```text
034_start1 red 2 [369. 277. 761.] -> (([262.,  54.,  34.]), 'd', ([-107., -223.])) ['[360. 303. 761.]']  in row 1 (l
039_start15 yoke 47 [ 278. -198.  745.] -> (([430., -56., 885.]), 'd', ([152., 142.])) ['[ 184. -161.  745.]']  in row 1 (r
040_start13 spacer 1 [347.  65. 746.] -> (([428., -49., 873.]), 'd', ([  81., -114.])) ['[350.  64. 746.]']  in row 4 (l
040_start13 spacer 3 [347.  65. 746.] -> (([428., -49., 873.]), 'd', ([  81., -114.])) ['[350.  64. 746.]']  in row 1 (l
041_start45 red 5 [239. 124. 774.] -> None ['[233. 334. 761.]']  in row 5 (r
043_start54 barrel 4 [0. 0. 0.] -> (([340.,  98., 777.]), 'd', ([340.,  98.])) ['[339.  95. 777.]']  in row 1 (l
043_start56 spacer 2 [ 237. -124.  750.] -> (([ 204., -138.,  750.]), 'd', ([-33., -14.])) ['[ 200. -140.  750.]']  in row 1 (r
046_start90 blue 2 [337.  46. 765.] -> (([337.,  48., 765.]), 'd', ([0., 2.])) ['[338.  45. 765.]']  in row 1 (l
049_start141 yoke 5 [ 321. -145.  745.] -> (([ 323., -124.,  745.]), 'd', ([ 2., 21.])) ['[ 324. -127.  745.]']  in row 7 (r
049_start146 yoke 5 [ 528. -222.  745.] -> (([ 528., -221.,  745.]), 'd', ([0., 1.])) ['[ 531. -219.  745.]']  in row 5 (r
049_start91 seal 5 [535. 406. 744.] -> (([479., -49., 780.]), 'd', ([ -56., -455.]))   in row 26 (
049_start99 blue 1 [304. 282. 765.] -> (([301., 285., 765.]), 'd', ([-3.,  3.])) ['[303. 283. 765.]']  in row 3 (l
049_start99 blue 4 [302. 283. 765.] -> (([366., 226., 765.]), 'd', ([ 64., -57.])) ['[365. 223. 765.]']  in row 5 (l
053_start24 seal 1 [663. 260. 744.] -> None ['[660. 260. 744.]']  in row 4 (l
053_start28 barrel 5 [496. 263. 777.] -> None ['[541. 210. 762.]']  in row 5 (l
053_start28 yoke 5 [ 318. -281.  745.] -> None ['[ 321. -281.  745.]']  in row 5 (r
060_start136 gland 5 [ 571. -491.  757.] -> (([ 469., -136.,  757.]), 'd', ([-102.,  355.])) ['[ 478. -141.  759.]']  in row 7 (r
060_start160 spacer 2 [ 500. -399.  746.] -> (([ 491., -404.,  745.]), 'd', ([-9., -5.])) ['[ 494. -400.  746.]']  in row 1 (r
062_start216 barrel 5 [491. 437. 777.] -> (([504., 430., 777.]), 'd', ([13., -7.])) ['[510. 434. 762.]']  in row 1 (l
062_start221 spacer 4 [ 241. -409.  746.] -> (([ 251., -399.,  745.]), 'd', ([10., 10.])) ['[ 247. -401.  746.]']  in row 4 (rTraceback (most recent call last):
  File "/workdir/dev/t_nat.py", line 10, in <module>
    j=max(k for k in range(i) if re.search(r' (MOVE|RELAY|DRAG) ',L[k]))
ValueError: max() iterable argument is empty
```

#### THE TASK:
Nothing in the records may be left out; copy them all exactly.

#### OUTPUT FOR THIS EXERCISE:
```text
034_start1 red 2 [369. 277. 761.] -> (([262.,  54.,  34.]), 'd', ([-107., -223.])) ['[360. 303. 761.]']  in row 1 (l
039_start15 yoke 47 [ 278. -198.  745.] -> (([430., -56., 885.]), 'd', ([152., 142.])) ['[ 184. -161.  745.]']  in row 1 (r
040_start13 spacer 1 [347.  65. 746.] -> (([428., -49., 873.]), 'd', ([  81., -114.])) ['[350.  64. 746.]']  in row 4 (l
040_start13 spacer 3 [347.  65. 746.] -> (([428., -49., 873.]), 'd', ([  81., -114.])) ['[350.  64. 746.]']  in row 1 (l
041_start45 red 5 [239. 124. 774.] -> None ['[233. 334. 761.]']  in row 5 (r
043_start54 barrel 4 [0. 0. 0.] -> (([340.,  98., 777.]), 'd', ([340.,  98.])) ['[339.  95. 777.]']  in row 1 (l
043_start56 spacer 2 [ 237. -124.  750.] -> (([ 204., -138.,  750.]), 'd', ([-33., -14.])) ['[ 200. -140.  750.]']  in row 1 (r
046_start90 blue 2 [337.  46. 765.] -> (([337.,  48., 765.]), 'd', ([0., 2.])) ['[338.  45. 765.]']  in row 1 (l
049_start141 yoke 5 [ 321. -145.  745.] -> (([ 323., -124.,  745.]), 'd', ([ 2., 21.])) ['[ 324. -127.  745.]']  in row 7 (r
049_start146 yoke 5 [ 528. -222.  745.] -> (([ 528., -221.,  745.]), 'd', ([0., 1.])) ['[ 531. -219.  745.]']  in row 5 (r
049_start91 seal 5 [535. 406. 744.] -> (([479., -49., 780.]), 'd', ([ -56., -455.]))   in row 26 (
049_start99 blue 1 [304. 282. 765.] -> (([301., 285., 765.]), 'd', ([-3.,  3.])) ['[303. 283. 765.]']  in row 3 (l
049_start99 blue 4 [302. 283. 765.] -> (([366., 226., 765.]), 'd', ([ 64., -57.])) ['[365. 223. 765.]']  in row 5 (l
053_start24 seal 1 [663. 260. 744.] -> None ['[660. 260. 744.]']  in row 4 (l
053_start28 barrel 5 [496. 263. 777.] -> None ['[541. 210. 762.]']  in row 5 (l
053_start28 yoke 5 [ 318. -281.  745.] -> None ['[ 321. -281.  745.]']  in row 5 (r
060_start136 gland 5 [ 571. -491.  757.] -> (([ 469., -136.,  757.]), 'd', ([-102.,  355.])) ['[ 478. -141.  759.]']  in row 7 (r
060_start160 spacer 2 [ 500. -399.  746.] -> (([ 491., -404.,  745.]), 'd', ([-9., -5.])) ['[ 494. -400.  746.]']  in row 1 (r
062_start216 barrel 5 [491. 437. 777.] -> (([504., 430., 777.]), 'd', ([13., -7.])) ['[510. 434. 762.]']  in row 1 (l
062_start221 spacer 4 [ 241. -409.  746.] -> (([ 251., -399.,  745.]), 'd', ([10., 10.])) ['[ 247. -401.  746.]']  in row 4 (rTraceback (most recent call last):
  File "/workdir/dev/t_nat.py", line 10, in <module>
    j=max(k for k in range(i) if re.search(r' (MOVE|RELAY|DRAG) ',L[k]))
ValueError: max() iterable argument is empty
```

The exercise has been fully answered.